1. What is the role of a Family Nurse Practitioner?
    An FNP provides primary healthcare services across the lifespan—from pediatrics through geriatrics.  He or she has the expertise to care for patients in a variety of settings and disciplines   including cardiology, emergency care, retail health, doctor’s offices, pediatrics, women’s health centers, dermatology, and many more.

  2. Why select the University of Miami’s Family Nurse Practitioner program?
    We are proud of our proven track record of graduating excellent family nurse practitioners.  The medical community recognizes our students as among the strong and best- in both Miami-Dade and Broward counties.  Additionally, we offer flexibility in clinical assignments.  Our faculty will consider the students’ suggestions for new clinical sites and placements provided the sites and preceptors are approved well in advance.

  3. What type of nurse becomes an FNP?
    An RN who enjoys variety in his or her work, autonomy in practice, who can adapt to the ever-changing medical profession, is a team-player, and wants a wide-range of career options as a nurse practitioner.

  4. Where do I get my clinical experience in the program?
    The program identifies preceptors and sites.  The clinical faculty will coordinate your clinical experiences.

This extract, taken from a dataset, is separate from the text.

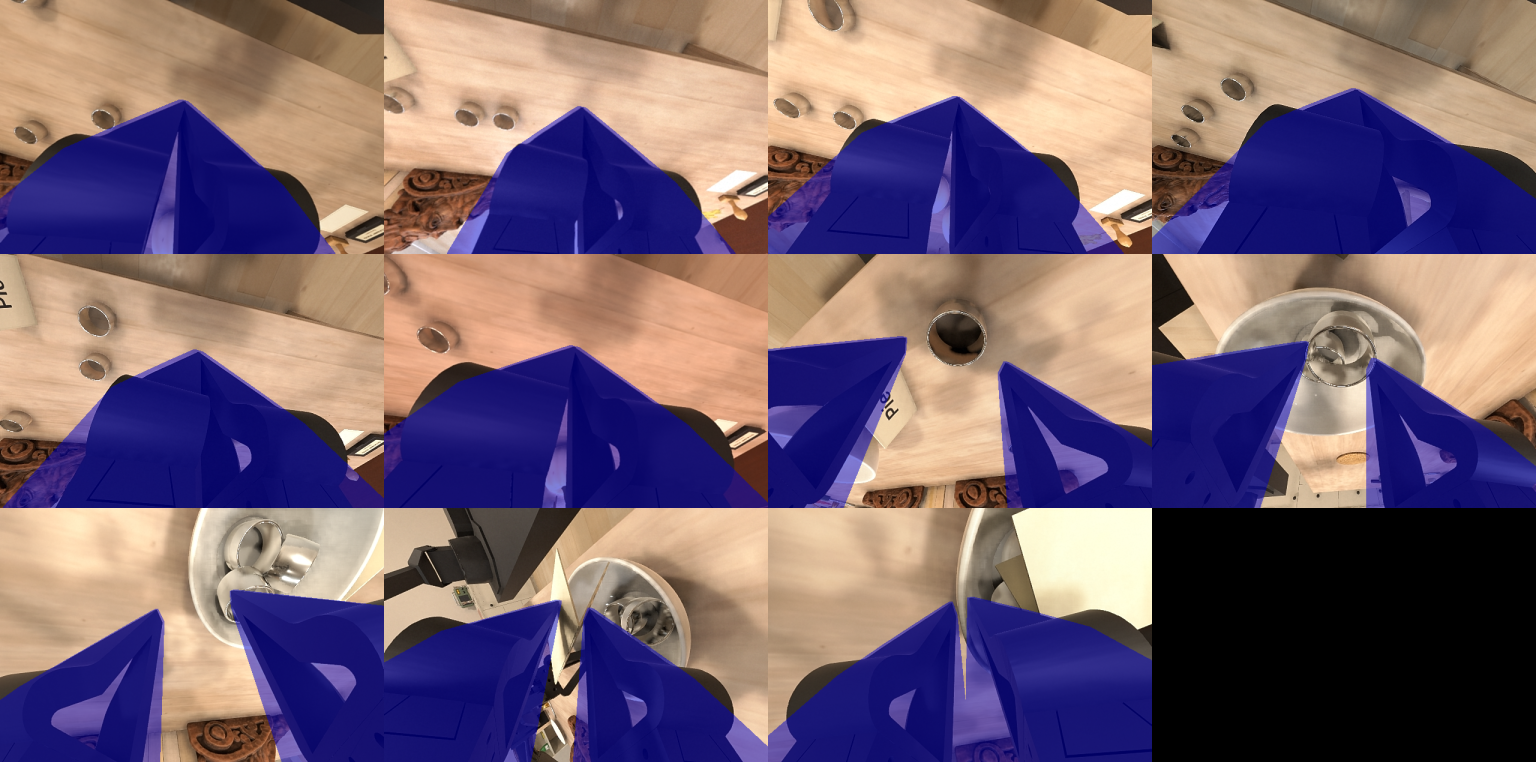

  5. What is a typical weekly schedule for an FNP student?
    One-year track students can expect to take 2 full days of classes which may extend into the evenings plus 1-2 full days of clinicals.  Depending on the semester’s courses, two-year track students can expect to attend classes two half-days a week or two evenings a week plus 1-2 days of clinical.

  6. What is required for national certification?
    RN’s must complete an MSN program which includes at least 500 hours of direct care in obstetrics, gynecology, pediatrics, women’s health, and adult primary care.

  7. What are the career opportunities for family nurse practitioners?
    Graduates of the FNP program have found rewarding professions in a variety of settings including, Baptist Hospital Outpatient Center, JMH urology, anti-hypertensive clinic, orthopedics rehabilitation, neurosurgery, at the Minute Clinic, Take Care Clinic, VA Hospital in hematology/oncology, HIV, asthma, Homecare Wound Care, Bascom Palmer Eye Institute in pre-surgical clearance, Albert Einstein Hospital in Pennsylvania in Pain Management, Mt. Sinai Cardiothorasic pre and post-op follow up, and Med Spa. The School cannot keep up with the demand to hire its MSN graduates.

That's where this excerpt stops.